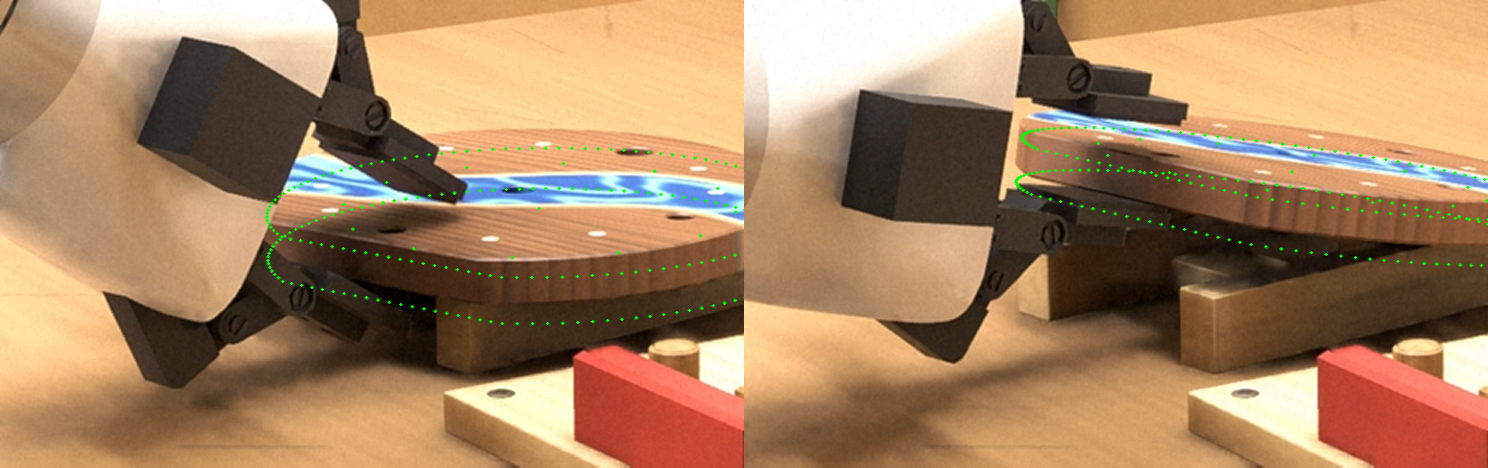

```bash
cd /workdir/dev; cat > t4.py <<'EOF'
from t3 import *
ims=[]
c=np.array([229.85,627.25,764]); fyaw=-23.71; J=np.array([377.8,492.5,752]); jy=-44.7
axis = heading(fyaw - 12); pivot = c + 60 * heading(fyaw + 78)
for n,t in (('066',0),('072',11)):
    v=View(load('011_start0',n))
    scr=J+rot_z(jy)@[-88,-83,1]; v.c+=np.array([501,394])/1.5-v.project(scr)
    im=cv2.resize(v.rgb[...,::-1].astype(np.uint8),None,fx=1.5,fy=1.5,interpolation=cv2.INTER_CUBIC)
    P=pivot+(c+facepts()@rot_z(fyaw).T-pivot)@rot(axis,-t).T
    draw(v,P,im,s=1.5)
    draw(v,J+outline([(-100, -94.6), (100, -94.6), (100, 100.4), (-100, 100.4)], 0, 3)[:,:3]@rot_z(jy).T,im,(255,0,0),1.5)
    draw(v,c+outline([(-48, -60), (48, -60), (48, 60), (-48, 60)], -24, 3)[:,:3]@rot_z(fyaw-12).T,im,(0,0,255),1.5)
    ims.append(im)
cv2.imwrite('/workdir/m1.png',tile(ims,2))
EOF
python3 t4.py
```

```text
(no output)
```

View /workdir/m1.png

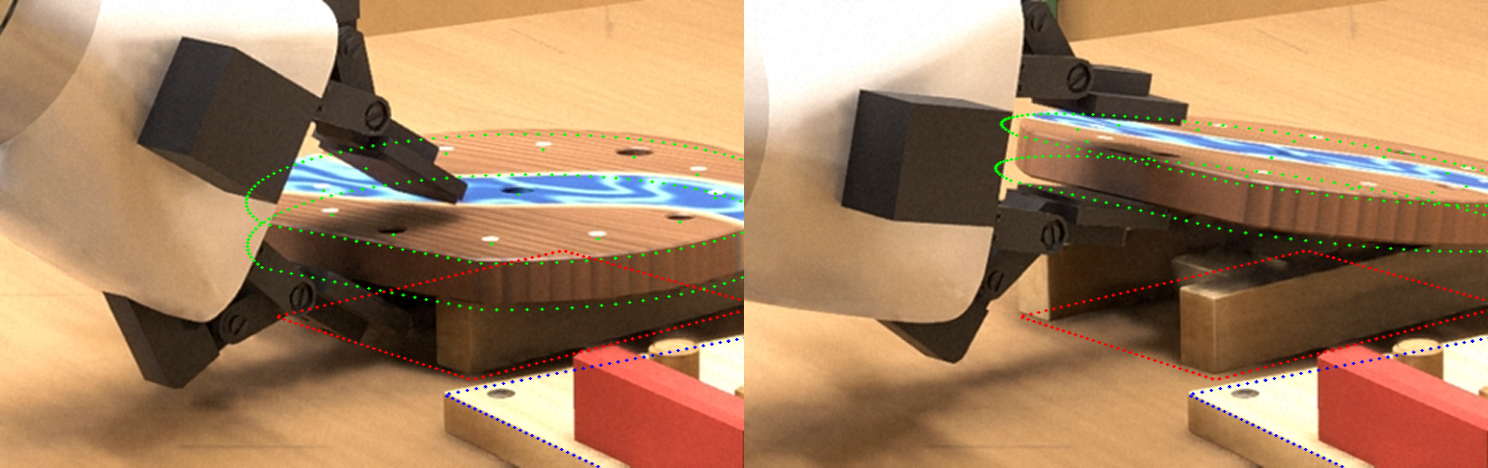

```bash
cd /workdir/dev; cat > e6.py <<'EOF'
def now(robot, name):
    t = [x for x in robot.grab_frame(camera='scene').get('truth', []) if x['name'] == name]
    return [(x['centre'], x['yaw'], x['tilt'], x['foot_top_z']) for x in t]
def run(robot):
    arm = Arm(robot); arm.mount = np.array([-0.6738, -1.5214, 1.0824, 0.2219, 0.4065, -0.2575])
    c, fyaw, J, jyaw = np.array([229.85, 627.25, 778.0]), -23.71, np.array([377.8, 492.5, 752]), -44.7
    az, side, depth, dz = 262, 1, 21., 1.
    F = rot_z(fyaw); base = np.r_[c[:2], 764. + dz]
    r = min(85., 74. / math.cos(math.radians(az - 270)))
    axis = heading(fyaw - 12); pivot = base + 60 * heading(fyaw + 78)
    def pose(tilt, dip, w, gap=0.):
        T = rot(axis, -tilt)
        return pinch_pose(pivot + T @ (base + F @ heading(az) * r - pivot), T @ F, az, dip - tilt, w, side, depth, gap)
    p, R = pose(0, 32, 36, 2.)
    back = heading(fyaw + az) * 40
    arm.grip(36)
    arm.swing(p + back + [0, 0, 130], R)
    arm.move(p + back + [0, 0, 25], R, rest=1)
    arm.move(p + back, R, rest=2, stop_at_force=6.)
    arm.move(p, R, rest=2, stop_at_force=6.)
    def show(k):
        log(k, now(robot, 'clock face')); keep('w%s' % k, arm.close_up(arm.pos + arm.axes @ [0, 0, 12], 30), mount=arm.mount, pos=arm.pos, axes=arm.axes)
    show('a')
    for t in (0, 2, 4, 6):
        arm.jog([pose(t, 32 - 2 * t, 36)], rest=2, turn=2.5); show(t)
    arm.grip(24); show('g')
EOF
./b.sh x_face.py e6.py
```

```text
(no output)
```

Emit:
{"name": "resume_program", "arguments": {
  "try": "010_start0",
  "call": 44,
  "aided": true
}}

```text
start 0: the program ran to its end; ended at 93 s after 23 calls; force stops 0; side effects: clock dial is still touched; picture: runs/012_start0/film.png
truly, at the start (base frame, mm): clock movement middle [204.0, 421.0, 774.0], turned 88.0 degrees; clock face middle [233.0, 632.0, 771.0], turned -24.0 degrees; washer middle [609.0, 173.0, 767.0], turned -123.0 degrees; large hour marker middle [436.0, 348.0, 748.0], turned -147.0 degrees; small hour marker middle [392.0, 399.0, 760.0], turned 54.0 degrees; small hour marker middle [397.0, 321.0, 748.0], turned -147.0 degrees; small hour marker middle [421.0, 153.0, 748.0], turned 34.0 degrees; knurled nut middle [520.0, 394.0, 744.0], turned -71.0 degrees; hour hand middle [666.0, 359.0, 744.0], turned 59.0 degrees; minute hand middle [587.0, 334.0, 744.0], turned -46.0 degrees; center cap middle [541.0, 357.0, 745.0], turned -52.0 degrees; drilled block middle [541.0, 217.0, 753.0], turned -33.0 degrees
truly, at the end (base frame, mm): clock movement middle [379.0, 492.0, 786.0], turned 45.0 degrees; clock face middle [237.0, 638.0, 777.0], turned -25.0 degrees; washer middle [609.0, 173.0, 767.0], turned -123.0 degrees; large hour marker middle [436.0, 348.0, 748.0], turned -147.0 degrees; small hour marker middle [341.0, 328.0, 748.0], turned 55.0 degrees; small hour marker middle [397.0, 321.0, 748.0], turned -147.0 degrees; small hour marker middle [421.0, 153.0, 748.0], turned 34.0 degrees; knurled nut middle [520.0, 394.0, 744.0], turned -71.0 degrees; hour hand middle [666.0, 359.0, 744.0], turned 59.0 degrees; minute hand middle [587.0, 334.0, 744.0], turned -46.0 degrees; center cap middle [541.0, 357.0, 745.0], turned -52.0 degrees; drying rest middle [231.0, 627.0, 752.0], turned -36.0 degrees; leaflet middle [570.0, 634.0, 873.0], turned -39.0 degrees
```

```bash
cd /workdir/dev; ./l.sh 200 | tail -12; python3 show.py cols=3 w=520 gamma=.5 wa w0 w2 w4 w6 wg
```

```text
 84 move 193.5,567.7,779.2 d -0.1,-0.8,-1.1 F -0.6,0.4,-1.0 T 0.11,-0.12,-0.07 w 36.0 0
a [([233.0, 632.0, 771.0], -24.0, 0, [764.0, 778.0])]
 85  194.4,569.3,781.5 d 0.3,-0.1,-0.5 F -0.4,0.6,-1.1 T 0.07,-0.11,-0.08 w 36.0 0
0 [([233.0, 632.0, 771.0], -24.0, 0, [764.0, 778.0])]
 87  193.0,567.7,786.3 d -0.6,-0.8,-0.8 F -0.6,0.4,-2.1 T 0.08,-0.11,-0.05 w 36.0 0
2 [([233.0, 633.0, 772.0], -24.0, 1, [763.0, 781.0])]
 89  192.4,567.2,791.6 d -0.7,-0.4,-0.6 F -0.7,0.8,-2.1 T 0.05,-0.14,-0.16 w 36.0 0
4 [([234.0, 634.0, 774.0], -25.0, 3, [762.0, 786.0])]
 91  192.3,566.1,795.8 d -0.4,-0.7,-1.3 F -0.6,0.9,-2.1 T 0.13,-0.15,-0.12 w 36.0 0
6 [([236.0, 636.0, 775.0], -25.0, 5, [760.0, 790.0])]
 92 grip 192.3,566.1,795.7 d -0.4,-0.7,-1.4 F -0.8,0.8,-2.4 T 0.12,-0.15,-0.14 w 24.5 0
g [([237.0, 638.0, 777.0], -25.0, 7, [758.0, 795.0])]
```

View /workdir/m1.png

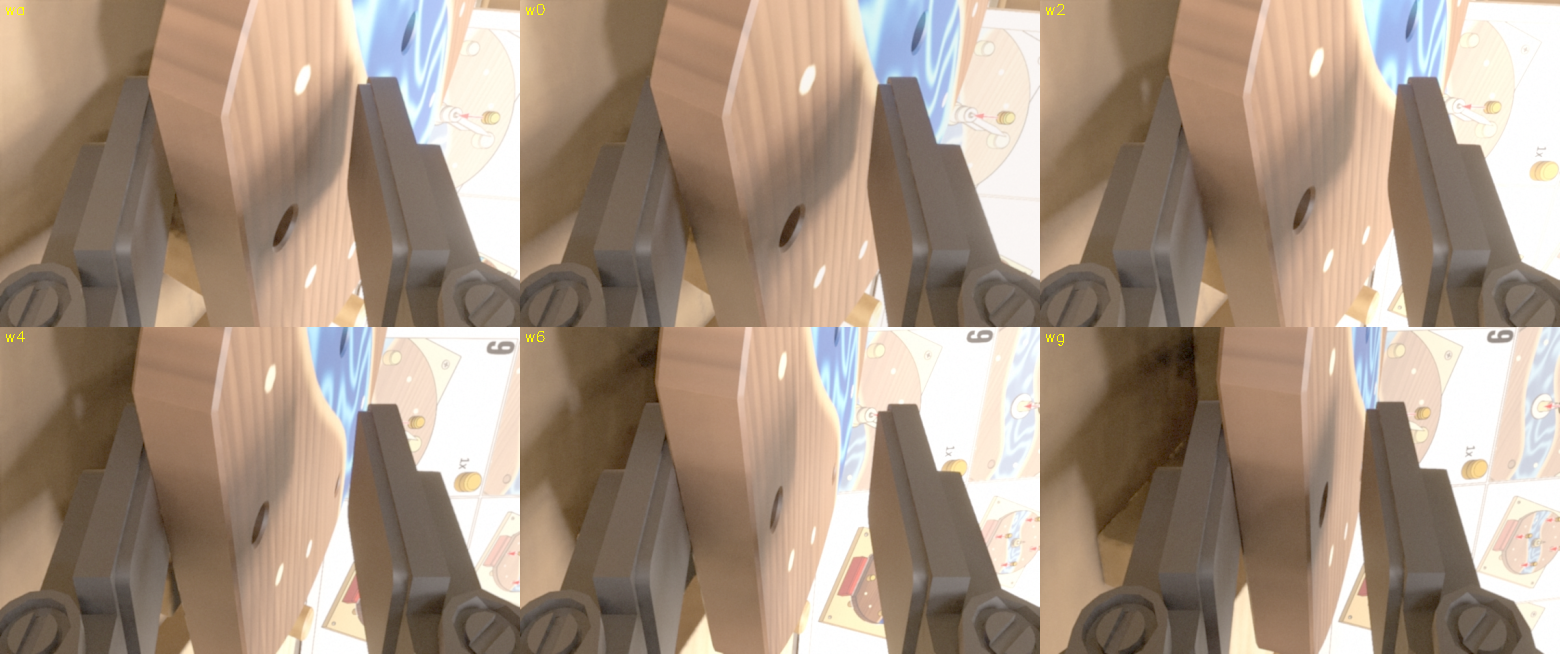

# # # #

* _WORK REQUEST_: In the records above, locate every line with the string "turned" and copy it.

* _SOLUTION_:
truly, at the start (base frame, mm): clock movement middle [204.0, 421.0, 774.0], turned 88.0 degrees; clock face middle [233.0, 632.0, 771.0], turned -24.0 degrees; washer middle [609.0, 173.0, 767.0], turned -123.0 degrees; large hour marker middle [436.0, 348.0, 748.0], turned -147.0 degrees; small hour marker middle [392.0, 399.0, 760.0], turned 54.0 degrees; small hour marker middle [397.0, 321.0, 748.0], turned -147.0 degrees; small hour marker middle [421.0, 153.0, 748.0], turned 34.0 degrees; knurled nut middle [520.0, 394.0, 744.0], turned -71.0 degrees; hour hand middle [666.0, 359.0, 744.0], turned 59.0 degrees; minute hand middle [587.0, 334.0, 744.0], turned -46.0 degrees; center cap middle [541.0, 357.0, 745.0], turned -52.0 degrees; drilled block middle [541.0, 217.0, 753.0], turned -33.0 degrees
truly, at the end (base frame, mm): clock movement middle [379.0, 492.0, 786.0], turned 45.0 degrees; clock face middle [237.0, 638.0, 777.0], turned -25.0 degrees; washer middle [609.0, 173.0, 767.0], turned -123.0 degrees; large hour marker middle [436.0, 348.0, 748.0], turned -147.0 degrees; small hour marker middle [341.0, 328.0, 748.0], turned 55.0 degrees; small hour marker middle [397.0, 321.0, 748.0], turned -147.0 degrees; small hour marker middle [421.0, 153.0, 748.0], turned 34.0 degrees; knurled nut middle [520.0, 394.0, 744.0], turned -71.0 degrees; hour hand middle [666.0, 359.0, 744.0], turned 59.0 degrees; minute hand middle [587.0, 334.0, 744.0], turned -46.0 degrees; center cap middle [541.0, 357.0, 745.0], turned -52.0 degrees; drying rest middle [231.0, 627.0, 752.0], turned -36.0 degrees; leaflet middle [570.0, 634.0, 873.0], turned -39.0 degrees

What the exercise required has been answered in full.